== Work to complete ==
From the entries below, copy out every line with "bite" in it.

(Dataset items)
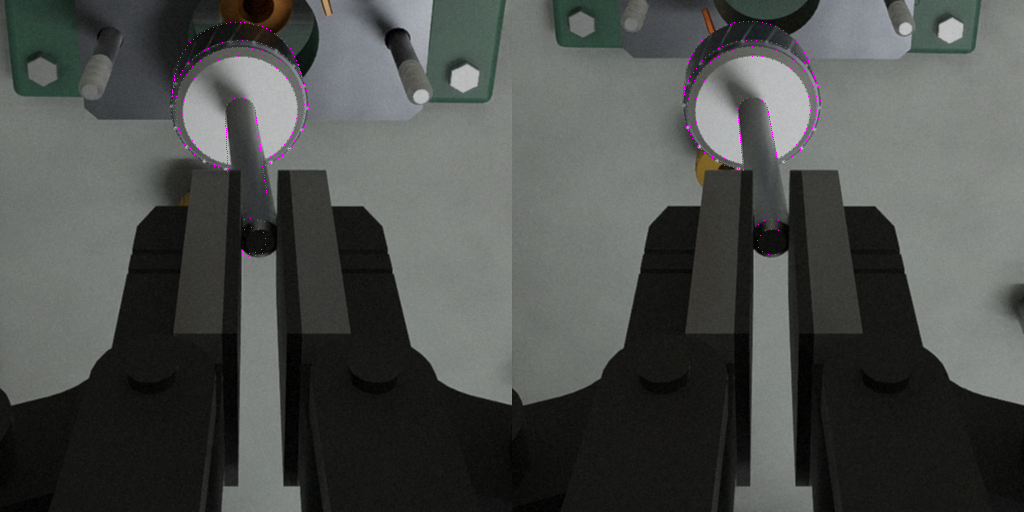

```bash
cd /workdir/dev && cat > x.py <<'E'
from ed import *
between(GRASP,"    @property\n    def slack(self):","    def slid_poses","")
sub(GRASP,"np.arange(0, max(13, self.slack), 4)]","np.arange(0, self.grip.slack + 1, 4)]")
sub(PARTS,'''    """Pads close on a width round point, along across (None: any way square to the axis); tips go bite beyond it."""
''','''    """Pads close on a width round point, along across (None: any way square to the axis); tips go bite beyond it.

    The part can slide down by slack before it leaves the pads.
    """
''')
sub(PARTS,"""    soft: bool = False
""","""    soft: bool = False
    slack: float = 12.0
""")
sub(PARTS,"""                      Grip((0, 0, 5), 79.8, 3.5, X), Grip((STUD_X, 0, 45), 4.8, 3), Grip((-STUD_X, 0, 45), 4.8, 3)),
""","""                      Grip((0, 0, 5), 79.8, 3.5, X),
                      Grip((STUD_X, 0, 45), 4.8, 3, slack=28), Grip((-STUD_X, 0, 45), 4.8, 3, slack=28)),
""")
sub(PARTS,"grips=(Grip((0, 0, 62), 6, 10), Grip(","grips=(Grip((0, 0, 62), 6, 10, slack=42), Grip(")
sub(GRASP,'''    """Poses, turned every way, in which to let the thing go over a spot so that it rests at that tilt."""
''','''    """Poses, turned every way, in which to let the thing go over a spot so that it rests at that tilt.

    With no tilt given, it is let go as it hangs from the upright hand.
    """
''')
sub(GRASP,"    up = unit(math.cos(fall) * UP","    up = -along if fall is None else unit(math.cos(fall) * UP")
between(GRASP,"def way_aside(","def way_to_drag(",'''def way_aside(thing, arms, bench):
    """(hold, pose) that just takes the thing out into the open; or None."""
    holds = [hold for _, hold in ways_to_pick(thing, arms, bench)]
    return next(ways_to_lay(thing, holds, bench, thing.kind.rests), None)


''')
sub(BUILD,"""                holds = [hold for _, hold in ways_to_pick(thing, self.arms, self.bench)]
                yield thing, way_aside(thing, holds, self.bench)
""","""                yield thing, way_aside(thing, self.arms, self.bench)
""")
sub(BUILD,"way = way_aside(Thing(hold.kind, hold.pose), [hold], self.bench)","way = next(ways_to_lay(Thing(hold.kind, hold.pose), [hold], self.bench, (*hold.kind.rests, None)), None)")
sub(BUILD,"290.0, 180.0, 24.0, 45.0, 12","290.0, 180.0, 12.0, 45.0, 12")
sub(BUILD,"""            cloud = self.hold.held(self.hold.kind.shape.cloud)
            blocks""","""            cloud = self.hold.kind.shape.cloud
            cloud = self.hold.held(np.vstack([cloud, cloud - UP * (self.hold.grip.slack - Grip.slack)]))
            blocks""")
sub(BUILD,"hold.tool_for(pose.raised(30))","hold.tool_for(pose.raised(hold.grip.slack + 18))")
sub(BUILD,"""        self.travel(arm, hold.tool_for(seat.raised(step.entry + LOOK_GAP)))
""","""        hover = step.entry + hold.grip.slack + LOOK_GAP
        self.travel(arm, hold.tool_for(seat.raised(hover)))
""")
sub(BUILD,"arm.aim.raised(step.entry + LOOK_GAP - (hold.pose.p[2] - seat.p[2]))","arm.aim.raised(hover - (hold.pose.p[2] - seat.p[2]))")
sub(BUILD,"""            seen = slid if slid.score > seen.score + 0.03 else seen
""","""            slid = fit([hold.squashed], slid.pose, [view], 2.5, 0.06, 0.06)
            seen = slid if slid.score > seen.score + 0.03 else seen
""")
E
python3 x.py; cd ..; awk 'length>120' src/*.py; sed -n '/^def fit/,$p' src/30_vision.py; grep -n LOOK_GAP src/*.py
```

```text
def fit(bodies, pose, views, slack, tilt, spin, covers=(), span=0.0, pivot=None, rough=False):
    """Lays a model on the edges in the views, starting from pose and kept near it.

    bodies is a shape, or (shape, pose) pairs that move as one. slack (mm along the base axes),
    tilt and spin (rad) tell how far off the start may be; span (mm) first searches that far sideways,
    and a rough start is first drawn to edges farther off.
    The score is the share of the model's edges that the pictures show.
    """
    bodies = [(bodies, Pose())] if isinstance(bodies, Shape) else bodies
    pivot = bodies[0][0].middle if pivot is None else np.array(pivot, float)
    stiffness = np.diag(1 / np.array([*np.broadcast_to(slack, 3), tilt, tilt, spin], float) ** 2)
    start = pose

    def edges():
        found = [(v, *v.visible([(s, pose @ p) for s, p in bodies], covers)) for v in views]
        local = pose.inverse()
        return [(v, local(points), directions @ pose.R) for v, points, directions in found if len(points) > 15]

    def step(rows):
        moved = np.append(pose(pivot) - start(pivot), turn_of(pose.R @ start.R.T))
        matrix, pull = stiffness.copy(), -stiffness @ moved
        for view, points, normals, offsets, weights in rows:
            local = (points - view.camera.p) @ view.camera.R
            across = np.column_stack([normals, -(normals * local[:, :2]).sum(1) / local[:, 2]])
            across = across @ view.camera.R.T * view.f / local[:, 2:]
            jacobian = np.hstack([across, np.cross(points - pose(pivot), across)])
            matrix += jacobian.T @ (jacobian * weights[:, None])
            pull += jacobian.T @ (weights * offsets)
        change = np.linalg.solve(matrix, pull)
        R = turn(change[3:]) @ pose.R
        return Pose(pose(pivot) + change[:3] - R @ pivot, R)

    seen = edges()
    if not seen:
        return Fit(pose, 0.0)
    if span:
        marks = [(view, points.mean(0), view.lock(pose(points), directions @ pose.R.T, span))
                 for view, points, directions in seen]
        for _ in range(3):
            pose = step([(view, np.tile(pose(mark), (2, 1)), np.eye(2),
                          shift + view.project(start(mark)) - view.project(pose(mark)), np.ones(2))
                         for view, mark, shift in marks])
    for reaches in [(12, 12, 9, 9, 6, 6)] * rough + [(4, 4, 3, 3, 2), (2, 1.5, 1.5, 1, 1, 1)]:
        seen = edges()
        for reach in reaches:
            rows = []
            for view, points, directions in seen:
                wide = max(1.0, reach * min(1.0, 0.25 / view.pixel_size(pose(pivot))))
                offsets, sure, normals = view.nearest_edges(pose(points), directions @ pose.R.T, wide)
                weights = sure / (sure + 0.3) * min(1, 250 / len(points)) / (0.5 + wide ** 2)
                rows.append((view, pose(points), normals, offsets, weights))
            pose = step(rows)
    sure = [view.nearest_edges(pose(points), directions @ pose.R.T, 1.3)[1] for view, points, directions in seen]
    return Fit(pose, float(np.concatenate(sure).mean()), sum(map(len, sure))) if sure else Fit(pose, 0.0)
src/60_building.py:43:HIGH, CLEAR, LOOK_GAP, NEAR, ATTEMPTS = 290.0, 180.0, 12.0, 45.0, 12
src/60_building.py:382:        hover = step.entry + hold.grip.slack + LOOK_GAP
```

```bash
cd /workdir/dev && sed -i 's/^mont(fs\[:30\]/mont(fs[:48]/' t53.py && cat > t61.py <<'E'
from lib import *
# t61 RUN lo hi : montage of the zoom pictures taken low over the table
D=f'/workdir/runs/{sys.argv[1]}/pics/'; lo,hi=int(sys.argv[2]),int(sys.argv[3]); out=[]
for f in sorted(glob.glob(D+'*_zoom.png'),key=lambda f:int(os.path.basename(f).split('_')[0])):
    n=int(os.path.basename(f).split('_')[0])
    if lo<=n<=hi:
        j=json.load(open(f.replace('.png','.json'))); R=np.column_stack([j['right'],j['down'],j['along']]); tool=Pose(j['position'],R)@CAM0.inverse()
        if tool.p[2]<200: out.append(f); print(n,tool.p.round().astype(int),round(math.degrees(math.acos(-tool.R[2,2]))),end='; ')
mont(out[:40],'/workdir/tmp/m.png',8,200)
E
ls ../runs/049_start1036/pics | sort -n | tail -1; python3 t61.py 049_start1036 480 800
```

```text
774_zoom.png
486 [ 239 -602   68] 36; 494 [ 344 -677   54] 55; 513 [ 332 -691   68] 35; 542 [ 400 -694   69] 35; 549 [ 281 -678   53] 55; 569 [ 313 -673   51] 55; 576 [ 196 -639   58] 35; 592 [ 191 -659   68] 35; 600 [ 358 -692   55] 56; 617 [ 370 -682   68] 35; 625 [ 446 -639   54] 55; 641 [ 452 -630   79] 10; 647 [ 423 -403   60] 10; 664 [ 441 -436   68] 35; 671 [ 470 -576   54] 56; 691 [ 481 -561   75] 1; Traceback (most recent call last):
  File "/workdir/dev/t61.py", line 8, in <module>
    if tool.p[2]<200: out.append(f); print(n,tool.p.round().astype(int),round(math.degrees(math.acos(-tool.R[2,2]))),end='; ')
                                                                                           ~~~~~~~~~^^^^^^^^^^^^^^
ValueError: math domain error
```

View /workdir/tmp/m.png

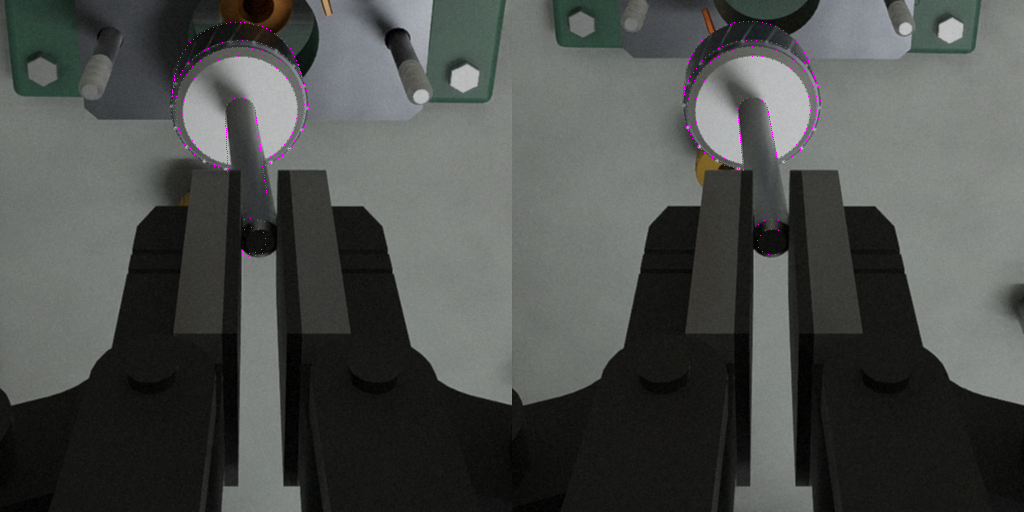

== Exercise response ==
sub(PARTS,'''    """Pads close on a width round point, along across (None: any way square to the axis); tips go bite beyond it."""
''','''    """Pads close on a width round point, along across (None: any way square to the axis); tips go bite beyond it.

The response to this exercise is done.